Maybe some of the major Patient Protection and Affordable Care Act (PPACA) battlegrounds will have more to do with the products just outside of PPACA's reach than traditional major medical products.
My wild guess is that (sorry) PPACA World will at least temporarily be better for poor people and sick people than the current system; that it will be annoying for people like me who now have decent benefits; that it will be horrible for providers and employers because any system we have will be horrible for providers and employers; and that it will be wildly unpredictable for insurers and producers.
One insurer or producer could pick a strategy that seems almost indistinguishable from a competitor's strategy and end up doing much better or worse than the competitor.
Example: If you can't compete much based on benefits package, benefit plan design or successful efforts to use careful underwriting to manage risk, and you're scared to compete aggressively based on price, the distinguishing factors that are left seem to be the size and quality of the provider network; the cleverness of the ads; and, maybe, overall breadth of product offerings.
To me, it seems as if being too wild and crazy about tying the marketing campaign to a plan's provider network is that using a "narrow, stellar-quality, deeply discounted network" could backfire in a reputation-destroying way, especially if PPACA makes getting in to see the brave, thick-skinned doctors who are still in practice really difficult.
If plan managers try to save money in a small community by including, say, just a few great endocrinologists in the network, and one of the endocrinologist gets fed up with low Medicare and Medicaid reimbursement rates and decides to go into the vending machine restocking business, bye bye 5-star plan quality rating. Hello investigative feature on the local TV news that features the sweetest looking mother with diabetes who ever lived and a terrifying story about how she almost died because it took her almost eight weeks to get in to see an in-network endocrinologist.
Competing based on cleverness of ads seems safer but hard to control. Even if consumers love Healthy Harry, a health plan's new spokescat, who knows whether consumers will translate love for Healthy Harry into the purchase of the plans Healthy Harry represents. Maybe consumers will just buy stuffed Healthy Harry cats and stick with health insurance from other carriers.
That leaves breadth of product offerings.
One of the famous characteristics of the national health insurance programs outside the United States is that they leave all sorts of coverage gaps, and commercial insurers can make money by filling in the gaps.
Japan, for example, has a government-run major medical insurance program, but the program covers only 70 percent of the cost of non-catastrophic care.
Aflac Inc. (NYSE:AFL), a U.S. company, has created a large business by selling supplemental products, such as cancer insurance, in Japan.

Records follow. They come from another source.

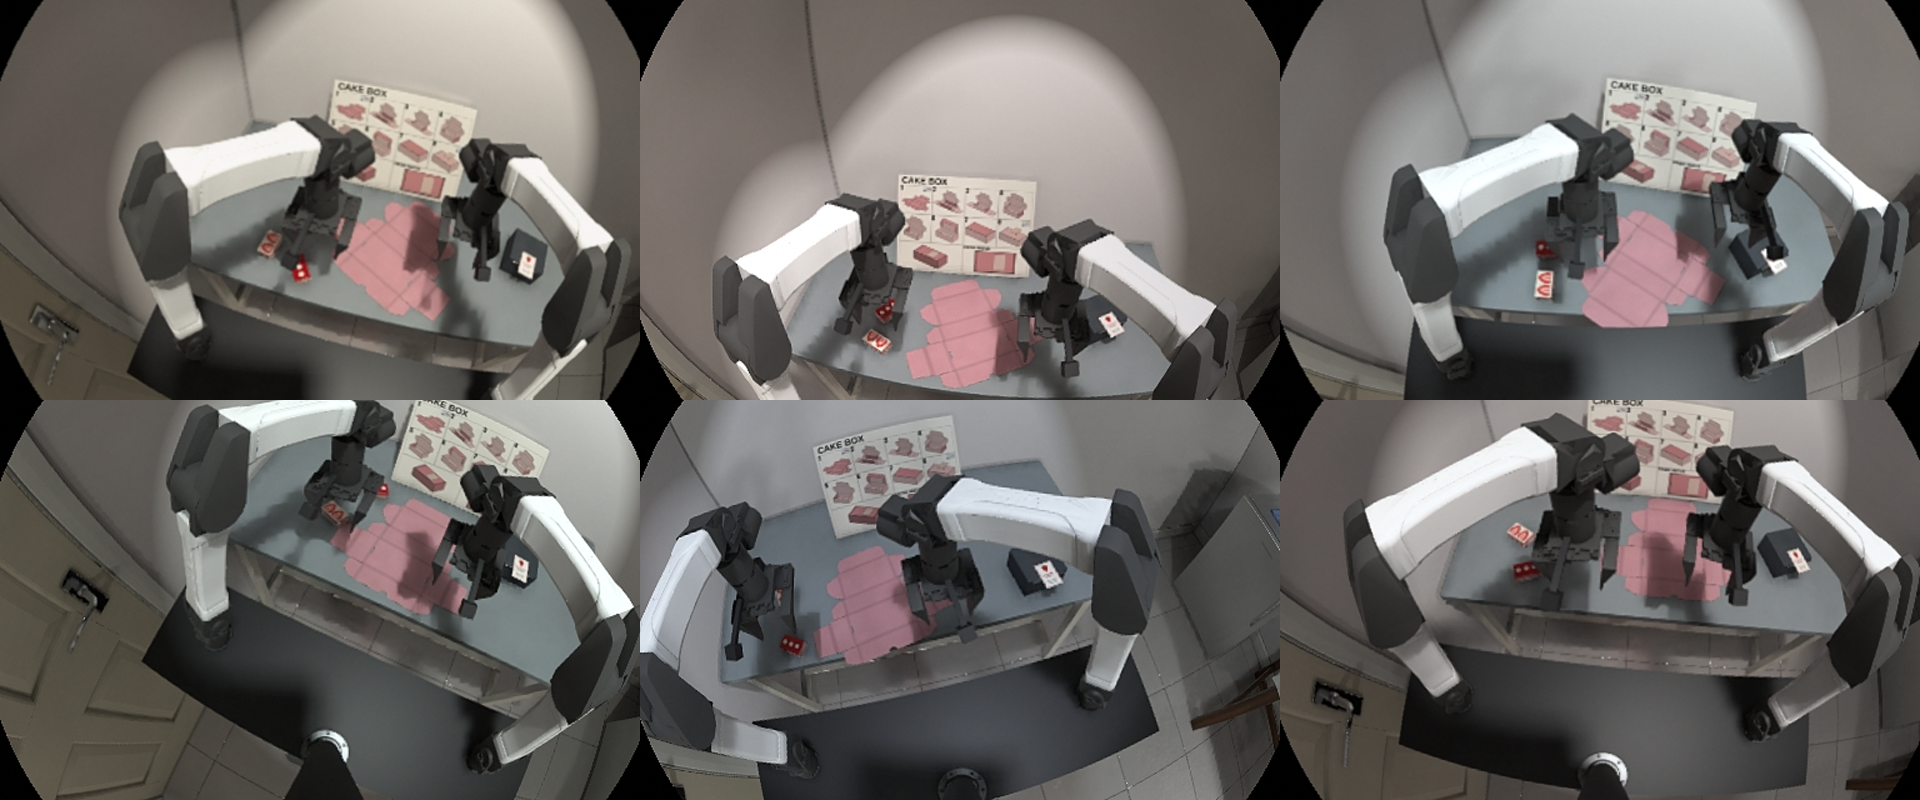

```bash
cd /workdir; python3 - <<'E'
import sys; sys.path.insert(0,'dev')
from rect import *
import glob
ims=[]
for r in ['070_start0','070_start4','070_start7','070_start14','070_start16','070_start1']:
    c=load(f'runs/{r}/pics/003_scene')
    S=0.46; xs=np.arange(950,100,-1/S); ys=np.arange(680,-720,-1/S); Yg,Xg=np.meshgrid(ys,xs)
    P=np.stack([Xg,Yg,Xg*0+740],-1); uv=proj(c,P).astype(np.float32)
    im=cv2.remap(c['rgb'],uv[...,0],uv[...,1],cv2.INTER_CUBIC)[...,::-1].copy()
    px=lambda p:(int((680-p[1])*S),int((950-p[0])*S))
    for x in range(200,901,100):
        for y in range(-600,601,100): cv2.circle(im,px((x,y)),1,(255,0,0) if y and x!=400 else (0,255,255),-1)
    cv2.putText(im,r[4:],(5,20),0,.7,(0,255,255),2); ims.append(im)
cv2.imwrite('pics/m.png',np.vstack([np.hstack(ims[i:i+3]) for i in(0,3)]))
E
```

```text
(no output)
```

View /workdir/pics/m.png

In the United States, it looks as if PPACA could dramatically expand the gaps in health coverage for the sorts of people who already have coverage.
Many people who have good group health benefits have plans that pay either 80 percent or 90 percent of the cost of in-network care once the enrollee has met the plan deductible.
PPACA will use the threat of a new "shared responsibility" penalty (tax) to push employers with 50 or more full-time employees to offer a minimum level of coverage. An employer can avoid the "play or pay" penalty by providing an employee-only plan that covers at least 60 percent of the actuarial value of a standardized "essential health benefits" package.